38 Aurigae

Observation data Epoch J2000 Equinox ICRS
- Constellation: Auriga
- Right ascension: 06^{h} 03^{m} 17.94729^{s}
- Declination: +42° 54′ 41.5433″
- Apparent magnitude (V): 6.08

Characteristics
- Evolutionary stage: horizontal branch
- Spectral type: K0 III
- B−V color index: 0.979±0.004

Astrometry
- Radial velocity (R_{v}): +33.69±0.20 km/s
- Proper motion (μ): RA: +121.023 mas/yr Dec.: −144.427 mas/yr
- Parallax (π): 13.8158±0.2136 mas
- Distance: 236 ± 4 ly (72 ± 1 pc)
- Absolute magnitude (M_{V}): 1.572

Details
- Mass: 1.59 M_{☉}
- Radius: 7 R_{☉}
- Luminosity: 18.47 L_{☉}
- Surface gravity (log g): 2.95 cgs
- Temperature: 4,834 K
- Metallicity [Fe/H]: −0.17 dex
- Age: 3.6±1.0 Gyr
- Other designations: 38 Aur, BD+42°1473, FK5 2461, HD 40801, HIP 28677, HR 2199, SAO 40818

Database references
- SIMBAD: data

= 38 Aurigae =

K-type giant star in the constellation Auriga

38 Aurigae is a star located 236 light years away from the Sun in the northern constellation of Auriga. It is visible to the naked eye as a dim, orange-hued star with an apparent visual magnitude of 6.08. The star is moving further from the Earth with a heliocentric radial velocity of +34 km/s, and it has a relatively high proper motion, traversing the celestial sphere at the rate of 0.181 arc seconds per annum. It is a probable member of the Hercules stream.

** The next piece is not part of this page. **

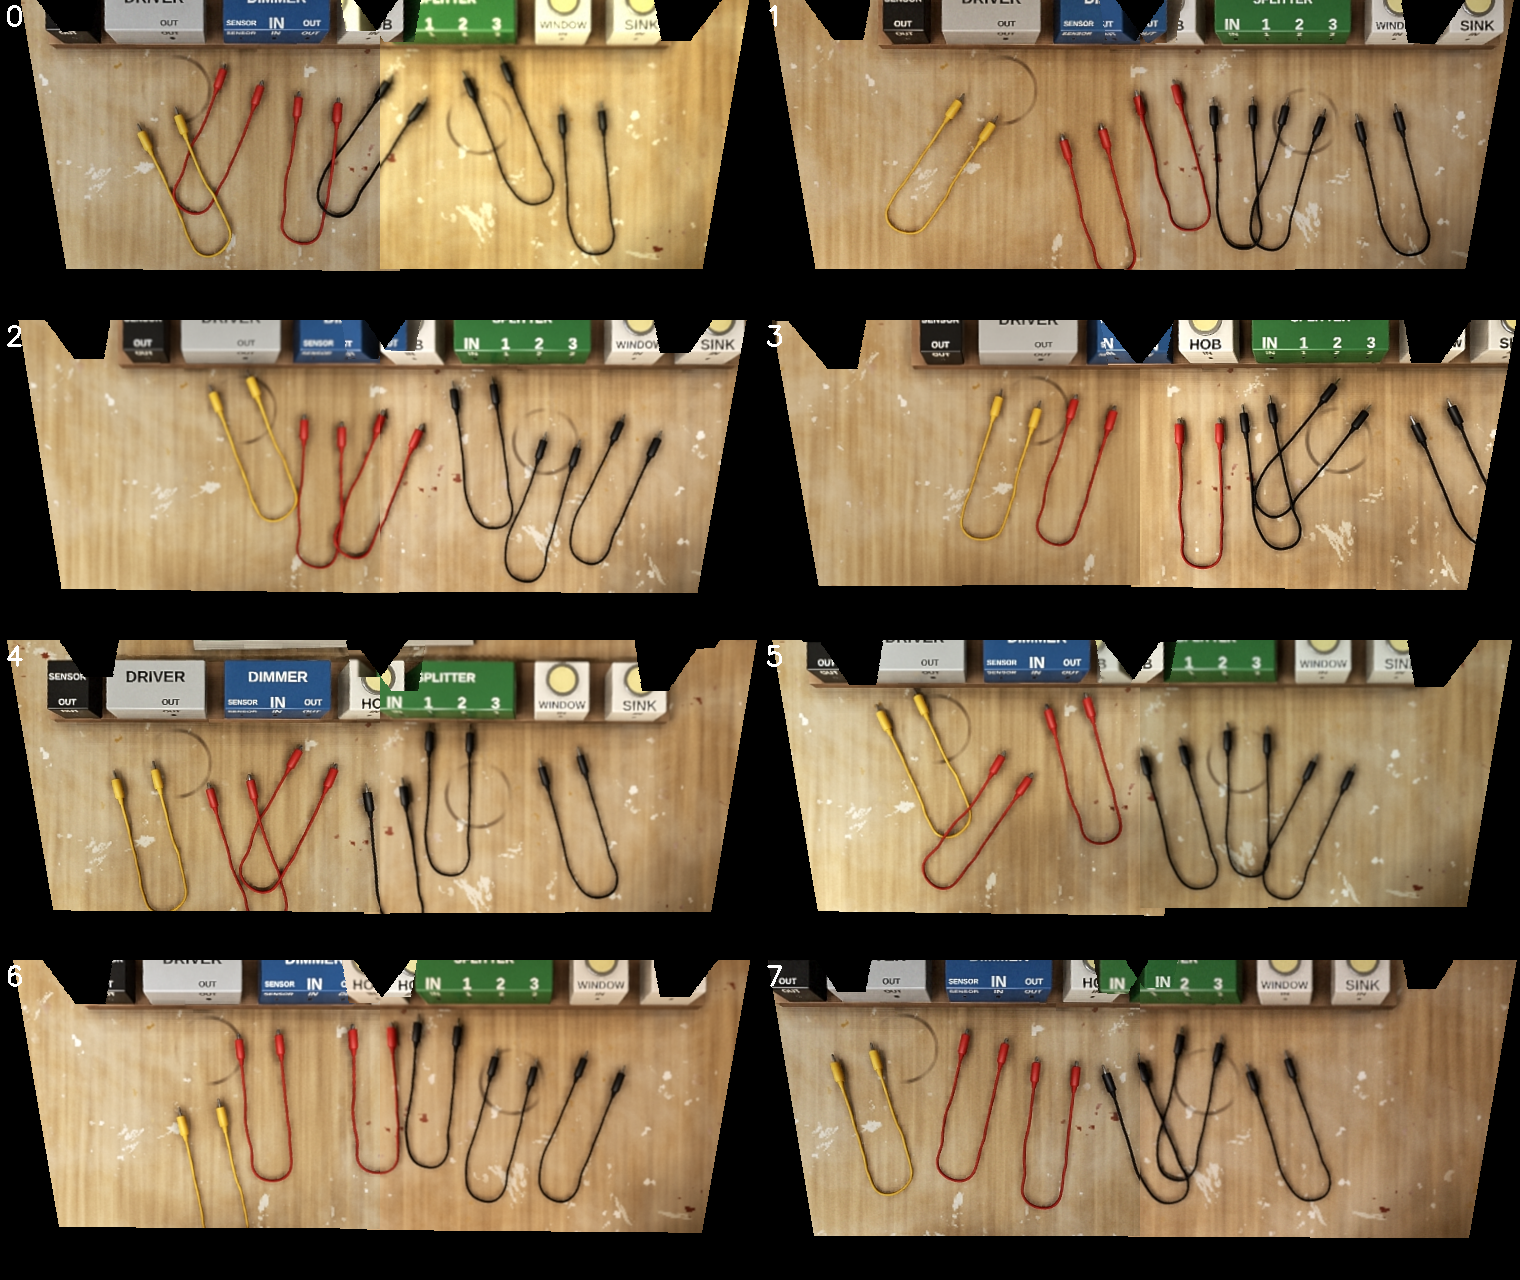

This object is an aging giant star with a stellar classification of K0 III. At the age of around 3.6 billion years it is a red clump giant, which indicates it is on the horizontal branch and is generating energy via helium fusion at its core. The star has 1.59 times the mass of the Sun and has expanded to 7 times the Sun's radius. It is radiating 18 times the Sun's luminosity from its swollen photosphere at an effective temperature of 4,834 K.

38 Aurigae has a faint common proper motion companion at an angular separation of 152 arcsecond, which is equivalent to a projected separation of 12160 AU. This is a red dwarf star with a class of M5.3.